These ruling families rely on their national economic weight; the corruption and compliance it can purchase, including within broad layers of the working class; their massive military might; their monopoly of state power; and both legal and extralegal violence against those who resist their exploitation and oppression.
--From "What the 1987 Stock Market Crash Foretold," the 1988 resolution of the Socialist Workers Party, published in New International no. 10.
This passage from "What the 1987 Stock Market Crash Foretold" stands in stark contrast to statements about the world by top U.S. government officials and politicians of both the Democratic and Republican parties. The spokespeople for the superwealthy capitalist class in the United States portray their war in Afghanistan and assault on workers' rights at home as an example of unrivaled American power and leadership. They hope to convince working people the world over--including in the United States--of this myth, and that it is not possible to stand up, fight, and win against Washington.
The truth can be seen by scratching the veneer of the "crusade" against "terrorism" that Washington is using as its latest justification for waging these wars at home and abroad. Far from a response to the attacks on September 11, the military assault in Central Asia is an extension of the more than decade-long assault on the rights, organization, social wage, and conditions on the job of working people in the United States. This war at home is one that the employers and their government have been pursuing with renewed vigor since the stock market crash sent shudders through world financial markets in 1987.
Since launching its war drive Washington has moved to codify attacks on workers' rights carried out under the administration of William Clinton, such as wider use of domestic spying and electronic eavesdropping, use of secret courts and indefinite detentions, erosion of Fourth Amendment protections against unwarranted search and seizure, and a range of other measures.

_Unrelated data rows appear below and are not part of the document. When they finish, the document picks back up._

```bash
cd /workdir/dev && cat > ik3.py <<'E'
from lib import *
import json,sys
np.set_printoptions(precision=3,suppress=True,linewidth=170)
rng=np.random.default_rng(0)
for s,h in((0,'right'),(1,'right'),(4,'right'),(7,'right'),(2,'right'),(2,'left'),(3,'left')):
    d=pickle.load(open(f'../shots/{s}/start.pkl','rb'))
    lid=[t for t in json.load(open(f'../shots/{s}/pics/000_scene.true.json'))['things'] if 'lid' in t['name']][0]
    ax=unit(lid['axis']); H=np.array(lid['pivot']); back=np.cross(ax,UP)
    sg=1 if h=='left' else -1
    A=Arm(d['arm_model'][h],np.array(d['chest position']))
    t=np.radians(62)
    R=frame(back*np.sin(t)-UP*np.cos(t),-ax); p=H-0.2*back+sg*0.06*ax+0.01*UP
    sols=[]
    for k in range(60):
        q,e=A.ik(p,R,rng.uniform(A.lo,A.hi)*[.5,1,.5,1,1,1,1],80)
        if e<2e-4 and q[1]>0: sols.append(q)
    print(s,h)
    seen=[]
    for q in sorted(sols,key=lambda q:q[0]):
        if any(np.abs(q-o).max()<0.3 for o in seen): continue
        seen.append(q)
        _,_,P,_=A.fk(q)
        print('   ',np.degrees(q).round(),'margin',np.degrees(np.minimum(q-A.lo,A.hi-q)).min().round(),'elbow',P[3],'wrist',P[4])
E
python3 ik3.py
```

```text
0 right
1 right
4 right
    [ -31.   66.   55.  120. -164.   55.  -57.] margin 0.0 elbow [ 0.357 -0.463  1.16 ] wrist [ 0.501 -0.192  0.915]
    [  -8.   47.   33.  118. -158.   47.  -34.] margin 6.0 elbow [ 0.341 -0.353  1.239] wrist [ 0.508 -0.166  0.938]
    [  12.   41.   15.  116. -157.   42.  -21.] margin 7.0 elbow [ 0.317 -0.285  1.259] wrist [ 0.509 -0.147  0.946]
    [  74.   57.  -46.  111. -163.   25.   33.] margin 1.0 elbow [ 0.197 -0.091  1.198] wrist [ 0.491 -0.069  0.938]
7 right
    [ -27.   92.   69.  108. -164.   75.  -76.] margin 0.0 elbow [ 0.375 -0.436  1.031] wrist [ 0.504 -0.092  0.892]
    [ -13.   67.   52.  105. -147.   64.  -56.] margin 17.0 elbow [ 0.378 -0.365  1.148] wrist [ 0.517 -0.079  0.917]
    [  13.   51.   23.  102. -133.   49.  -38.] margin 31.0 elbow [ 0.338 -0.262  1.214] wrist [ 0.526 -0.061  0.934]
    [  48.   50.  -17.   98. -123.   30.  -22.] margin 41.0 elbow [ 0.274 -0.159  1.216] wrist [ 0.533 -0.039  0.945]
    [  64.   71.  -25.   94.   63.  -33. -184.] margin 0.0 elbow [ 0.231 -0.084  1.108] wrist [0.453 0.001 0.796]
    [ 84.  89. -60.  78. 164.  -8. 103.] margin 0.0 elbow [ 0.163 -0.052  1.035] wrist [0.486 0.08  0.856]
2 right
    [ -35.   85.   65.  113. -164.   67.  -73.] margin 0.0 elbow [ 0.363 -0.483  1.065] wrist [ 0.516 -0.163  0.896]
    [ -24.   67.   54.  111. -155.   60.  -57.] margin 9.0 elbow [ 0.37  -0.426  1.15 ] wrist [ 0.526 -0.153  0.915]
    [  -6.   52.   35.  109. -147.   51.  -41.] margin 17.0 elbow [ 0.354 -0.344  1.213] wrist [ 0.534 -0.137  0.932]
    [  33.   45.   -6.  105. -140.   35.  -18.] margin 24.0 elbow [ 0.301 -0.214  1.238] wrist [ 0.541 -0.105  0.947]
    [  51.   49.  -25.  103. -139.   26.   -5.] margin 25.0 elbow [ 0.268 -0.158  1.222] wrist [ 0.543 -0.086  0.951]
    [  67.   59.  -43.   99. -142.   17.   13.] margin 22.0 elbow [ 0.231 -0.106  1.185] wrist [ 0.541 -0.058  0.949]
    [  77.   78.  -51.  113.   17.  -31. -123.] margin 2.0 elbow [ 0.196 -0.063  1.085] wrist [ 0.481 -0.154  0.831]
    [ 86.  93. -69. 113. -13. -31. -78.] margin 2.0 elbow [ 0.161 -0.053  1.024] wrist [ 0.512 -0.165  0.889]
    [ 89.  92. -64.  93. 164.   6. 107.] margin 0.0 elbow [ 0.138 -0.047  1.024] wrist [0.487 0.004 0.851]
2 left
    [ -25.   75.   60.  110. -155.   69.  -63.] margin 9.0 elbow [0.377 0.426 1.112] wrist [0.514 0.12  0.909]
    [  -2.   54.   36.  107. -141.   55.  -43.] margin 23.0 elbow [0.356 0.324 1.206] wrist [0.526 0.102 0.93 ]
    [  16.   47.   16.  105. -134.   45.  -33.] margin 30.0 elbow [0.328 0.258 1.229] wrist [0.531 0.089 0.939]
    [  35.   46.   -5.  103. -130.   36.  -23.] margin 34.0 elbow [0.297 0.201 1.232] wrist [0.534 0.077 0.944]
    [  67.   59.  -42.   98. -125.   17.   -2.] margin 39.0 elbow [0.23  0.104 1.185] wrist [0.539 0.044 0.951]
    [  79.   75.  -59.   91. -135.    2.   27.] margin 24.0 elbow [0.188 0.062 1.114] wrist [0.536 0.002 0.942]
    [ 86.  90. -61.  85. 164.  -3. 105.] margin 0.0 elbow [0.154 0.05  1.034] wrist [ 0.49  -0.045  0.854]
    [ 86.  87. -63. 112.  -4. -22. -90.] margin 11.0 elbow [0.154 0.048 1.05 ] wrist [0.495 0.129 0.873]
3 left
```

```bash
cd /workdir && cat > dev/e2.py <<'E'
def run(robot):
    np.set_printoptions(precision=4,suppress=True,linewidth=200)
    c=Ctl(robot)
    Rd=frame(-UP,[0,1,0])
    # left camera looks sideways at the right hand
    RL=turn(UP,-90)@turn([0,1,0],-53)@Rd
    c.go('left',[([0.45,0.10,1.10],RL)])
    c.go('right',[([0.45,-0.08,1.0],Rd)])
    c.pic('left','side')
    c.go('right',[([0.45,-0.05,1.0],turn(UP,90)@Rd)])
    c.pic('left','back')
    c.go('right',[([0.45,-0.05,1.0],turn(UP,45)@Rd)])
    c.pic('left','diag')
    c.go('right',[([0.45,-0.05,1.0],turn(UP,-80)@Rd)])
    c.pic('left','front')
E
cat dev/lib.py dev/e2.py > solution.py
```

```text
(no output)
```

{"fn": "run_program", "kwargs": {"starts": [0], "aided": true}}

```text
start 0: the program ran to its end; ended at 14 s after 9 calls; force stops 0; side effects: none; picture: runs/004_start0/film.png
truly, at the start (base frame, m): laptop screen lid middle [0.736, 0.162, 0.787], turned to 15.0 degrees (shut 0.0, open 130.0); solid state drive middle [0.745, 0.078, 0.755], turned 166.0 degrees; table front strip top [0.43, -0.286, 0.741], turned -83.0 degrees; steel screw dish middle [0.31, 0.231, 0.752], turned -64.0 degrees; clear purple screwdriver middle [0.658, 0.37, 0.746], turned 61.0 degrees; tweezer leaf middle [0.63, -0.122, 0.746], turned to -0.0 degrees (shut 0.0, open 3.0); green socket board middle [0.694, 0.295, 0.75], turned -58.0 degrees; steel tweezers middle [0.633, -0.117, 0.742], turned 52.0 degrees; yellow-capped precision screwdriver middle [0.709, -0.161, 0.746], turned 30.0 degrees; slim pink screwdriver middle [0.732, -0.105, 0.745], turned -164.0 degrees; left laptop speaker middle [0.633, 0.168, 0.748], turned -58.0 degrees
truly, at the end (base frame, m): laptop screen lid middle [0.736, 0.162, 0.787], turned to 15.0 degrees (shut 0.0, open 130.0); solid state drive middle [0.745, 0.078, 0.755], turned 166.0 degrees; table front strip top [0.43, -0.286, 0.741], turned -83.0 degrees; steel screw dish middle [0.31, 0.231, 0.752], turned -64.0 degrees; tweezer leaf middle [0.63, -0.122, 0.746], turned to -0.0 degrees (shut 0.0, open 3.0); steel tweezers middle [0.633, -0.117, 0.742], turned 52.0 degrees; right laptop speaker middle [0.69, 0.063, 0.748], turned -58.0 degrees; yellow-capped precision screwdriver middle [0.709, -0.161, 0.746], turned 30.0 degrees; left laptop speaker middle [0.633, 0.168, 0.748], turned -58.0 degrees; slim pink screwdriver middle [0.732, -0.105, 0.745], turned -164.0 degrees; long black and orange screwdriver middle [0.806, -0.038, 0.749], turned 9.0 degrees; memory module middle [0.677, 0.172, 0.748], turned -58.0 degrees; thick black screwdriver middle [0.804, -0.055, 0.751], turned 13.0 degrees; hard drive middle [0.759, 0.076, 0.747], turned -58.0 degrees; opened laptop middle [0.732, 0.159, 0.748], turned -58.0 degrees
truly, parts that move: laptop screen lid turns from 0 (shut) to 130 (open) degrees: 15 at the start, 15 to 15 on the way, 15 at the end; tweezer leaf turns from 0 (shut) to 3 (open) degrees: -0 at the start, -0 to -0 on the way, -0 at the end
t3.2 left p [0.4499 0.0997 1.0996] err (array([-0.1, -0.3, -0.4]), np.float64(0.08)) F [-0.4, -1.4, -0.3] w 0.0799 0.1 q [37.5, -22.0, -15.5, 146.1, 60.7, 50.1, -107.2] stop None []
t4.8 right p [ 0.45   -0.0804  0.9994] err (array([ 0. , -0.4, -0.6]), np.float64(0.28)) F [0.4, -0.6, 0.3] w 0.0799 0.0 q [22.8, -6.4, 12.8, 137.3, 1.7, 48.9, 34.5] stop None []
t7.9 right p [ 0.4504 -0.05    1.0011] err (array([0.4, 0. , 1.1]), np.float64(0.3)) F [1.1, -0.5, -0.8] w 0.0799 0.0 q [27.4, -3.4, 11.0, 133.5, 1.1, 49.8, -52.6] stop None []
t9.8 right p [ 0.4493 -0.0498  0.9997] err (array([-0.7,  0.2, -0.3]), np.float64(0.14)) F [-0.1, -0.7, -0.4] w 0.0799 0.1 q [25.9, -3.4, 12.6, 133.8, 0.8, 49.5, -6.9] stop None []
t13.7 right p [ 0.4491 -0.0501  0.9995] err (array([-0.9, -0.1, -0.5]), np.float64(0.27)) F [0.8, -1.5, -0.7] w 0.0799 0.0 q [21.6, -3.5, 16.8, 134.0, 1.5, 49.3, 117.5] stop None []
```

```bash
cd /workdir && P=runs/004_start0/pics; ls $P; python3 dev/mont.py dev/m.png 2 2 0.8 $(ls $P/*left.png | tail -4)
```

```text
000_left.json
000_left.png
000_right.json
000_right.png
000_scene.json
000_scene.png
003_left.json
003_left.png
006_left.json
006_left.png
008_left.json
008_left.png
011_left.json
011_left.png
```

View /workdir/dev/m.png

Military tribunals and sedition laws
In addition, the Bush administration has now given authorization for use of military tribunals in which the accused have fewer rights than a military court martial. On orders of the U.S. president a person can be picked up, run through a secret "trial," and imprisoned or executed. The executive order covers noncitizens, of which there are millions in the U.S. working class, and stands as a threat aimed at the entire labor movement. Immigrant workers have been a central part of many labor battles over the past several years, and their incorporation into the unions has strengthened the working class and its organization in the United States to the detriment of the employers.

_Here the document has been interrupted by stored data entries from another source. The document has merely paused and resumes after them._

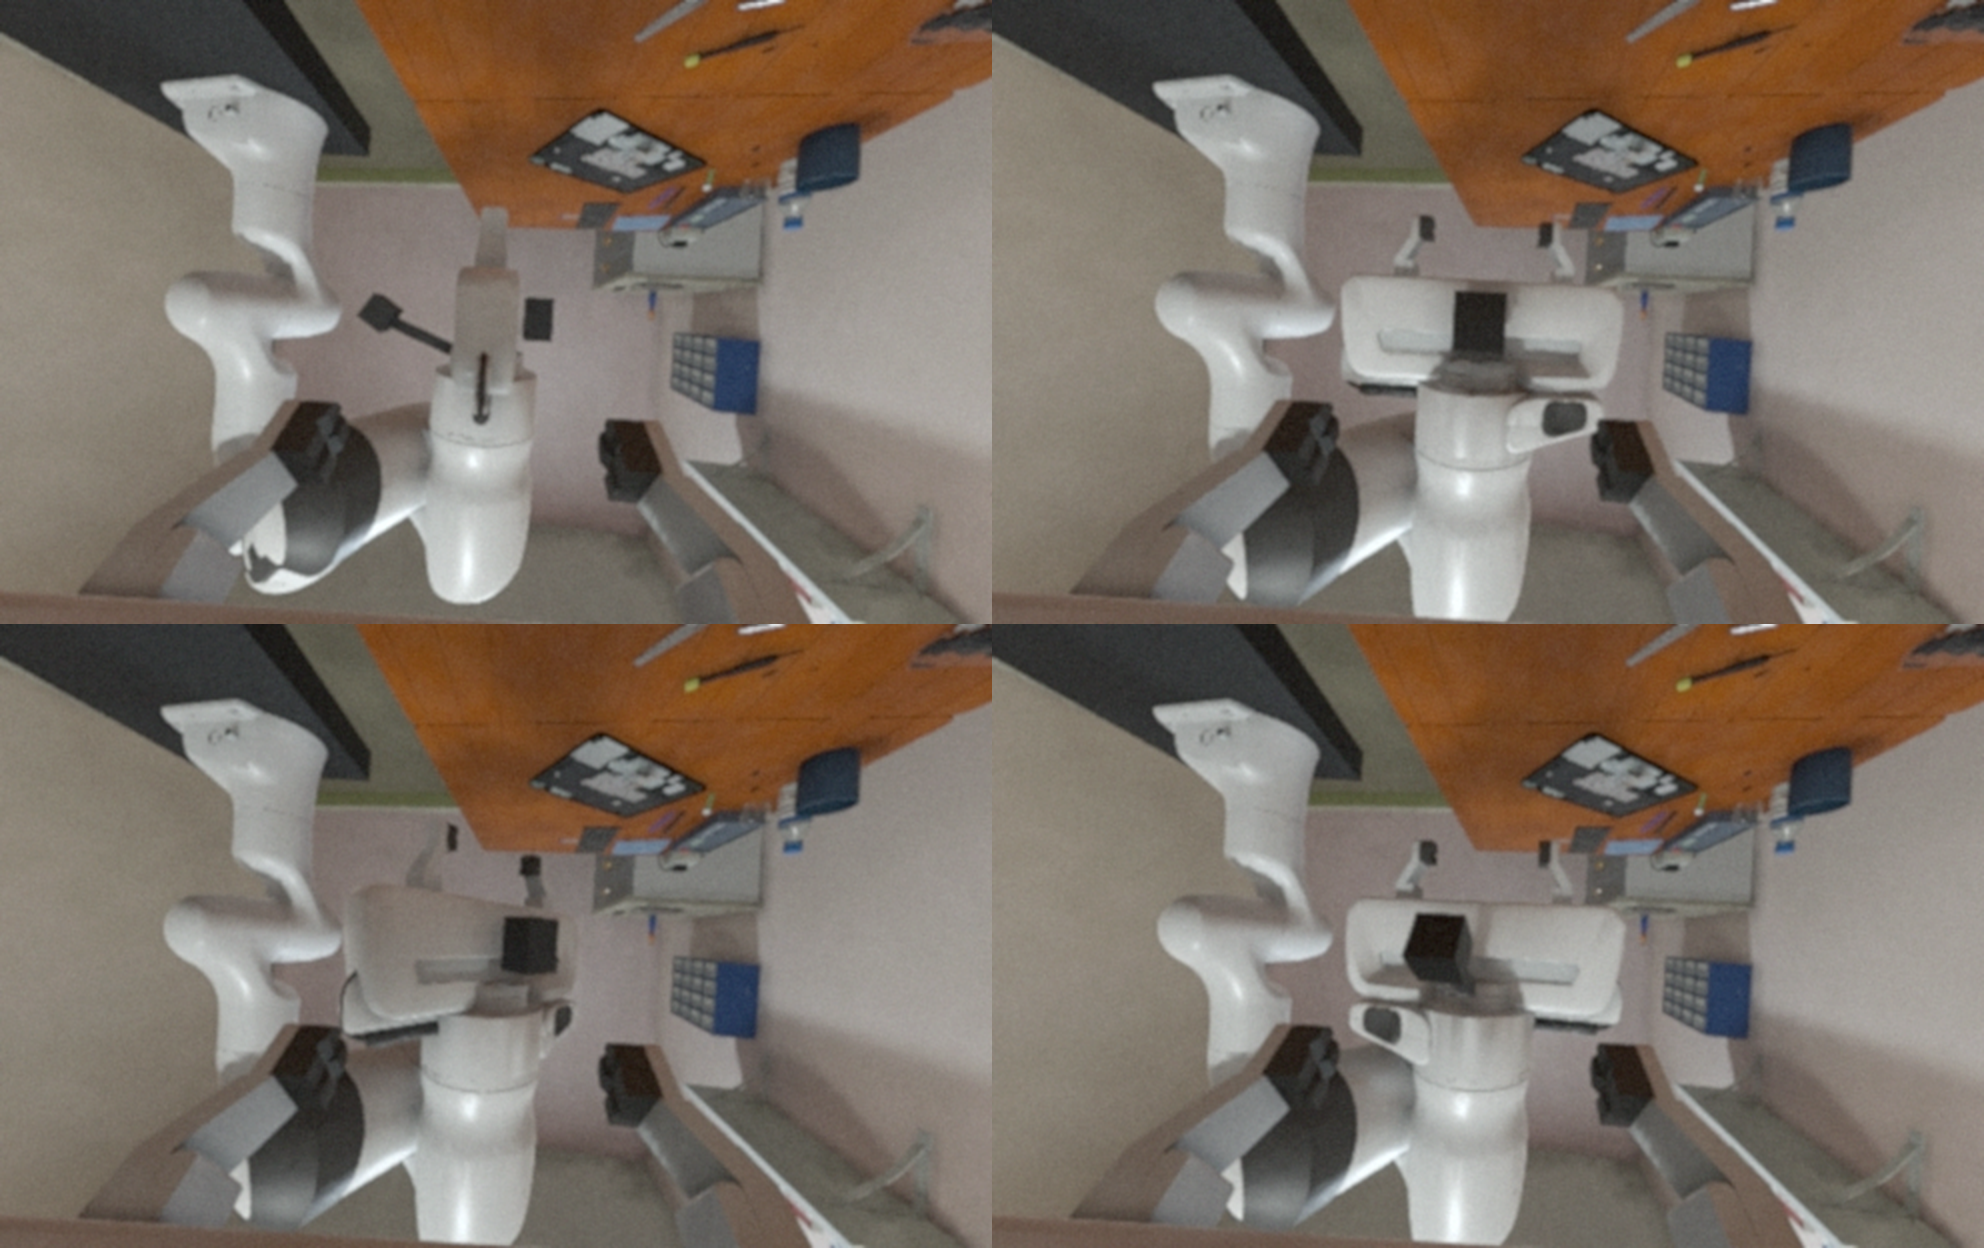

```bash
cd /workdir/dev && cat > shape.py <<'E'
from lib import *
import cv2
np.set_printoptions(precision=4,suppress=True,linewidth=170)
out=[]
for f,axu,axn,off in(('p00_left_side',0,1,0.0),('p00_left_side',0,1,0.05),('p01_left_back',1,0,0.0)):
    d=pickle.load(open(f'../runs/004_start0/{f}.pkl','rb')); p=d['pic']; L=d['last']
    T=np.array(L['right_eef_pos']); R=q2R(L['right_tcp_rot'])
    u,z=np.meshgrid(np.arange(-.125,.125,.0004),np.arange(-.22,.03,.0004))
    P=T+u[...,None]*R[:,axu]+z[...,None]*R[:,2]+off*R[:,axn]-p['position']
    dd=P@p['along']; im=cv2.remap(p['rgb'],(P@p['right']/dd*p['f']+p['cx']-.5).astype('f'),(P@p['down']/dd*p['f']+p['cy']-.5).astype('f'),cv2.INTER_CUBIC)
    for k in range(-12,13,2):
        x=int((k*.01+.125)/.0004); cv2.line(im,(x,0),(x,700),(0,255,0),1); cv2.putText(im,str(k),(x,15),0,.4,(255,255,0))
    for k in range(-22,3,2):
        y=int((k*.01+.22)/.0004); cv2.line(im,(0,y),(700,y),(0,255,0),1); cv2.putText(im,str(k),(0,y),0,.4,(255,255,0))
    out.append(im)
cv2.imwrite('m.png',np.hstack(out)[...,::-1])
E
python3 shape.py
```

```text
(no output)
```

The government is also probing a revival of sedition laws, historically used to imprison opponents of government policy. Thomas Jefferson's statement that the Alien and Sedition Acts of 1798 imposed by U.S. president John Adams was an "unconstitutional reign of terror" reflected the views of many workers and small farmers at the time.
These examples of "legal and extralegal violence against those who resist their exploitation and oppression" show how the U.S. empire increasingly relies on a strong federal government and executive authority to carry out actions that more and more conflict with the interests of working people at home and abroad. These moves reflect the decline of U.S. imperialism, affected by falling profit rates and a slowing economy, and preparations by the rulers to attempt to defeat coming struggles of working people resisting the effects of this economic crisis at home.
Naked use of force
In establishing a "Pax Americana" Washington, like Rome and Britain before it, must more and more rely on the naked use of force, as the social and economic system of capitalism has long ago proved incapable of providing an avenue of advancement for humanity.
Washington has scored some victories in Afghanistan by pounding with bombs from afar one of the poorest countries in the world and one of the least equipped armies--without even advanced antiaircraft weapons, tank battalions, or fighter squadrons. But as Pentagon operatives note, Washington has still to defeat the Taliban forces, something that can only be done with ground troops if the Taliban fighters continue to resist. The U.S. brass is moving more troops into the country to pursue their bloody war.
Within this rapidly escalating class struggle and polarization in the United States, workers, farmers, and youth can turn more deeply to the struggles of fellow toilers--whether it be battles to defend unions, such as that waged by dockworkers in South Carolina; to efforts to defend First Amendment rights, such as the campaign in support of Michael Italie, the recent socialist candidate for mayor of Miami; or struggles by mine workers and auto workers.
Especially important as the true face and future of imperialism is bared before the world, is reading, studying, distributing, and using in our struggles the history and lessons of the modern working-class movement contained in Pathfinder books and pamphlets. Books that present a working-class and fighting perspective and assessment of current developments such as Cuba and the Coming American Revolution, Capitalism's World Disorder, and the New International series are an invaluable part of this rich legacy.
We urge all our readers to join in efforts to promote solidarity among working people in struggle, to read and distribute Pathfinder books, and to join in the fight to build a proletarian leadership that can ensure that the coming revolutionary struggles of workers and farmers for a government of their own to replace the brutal rule of the last declining empire will be victorious.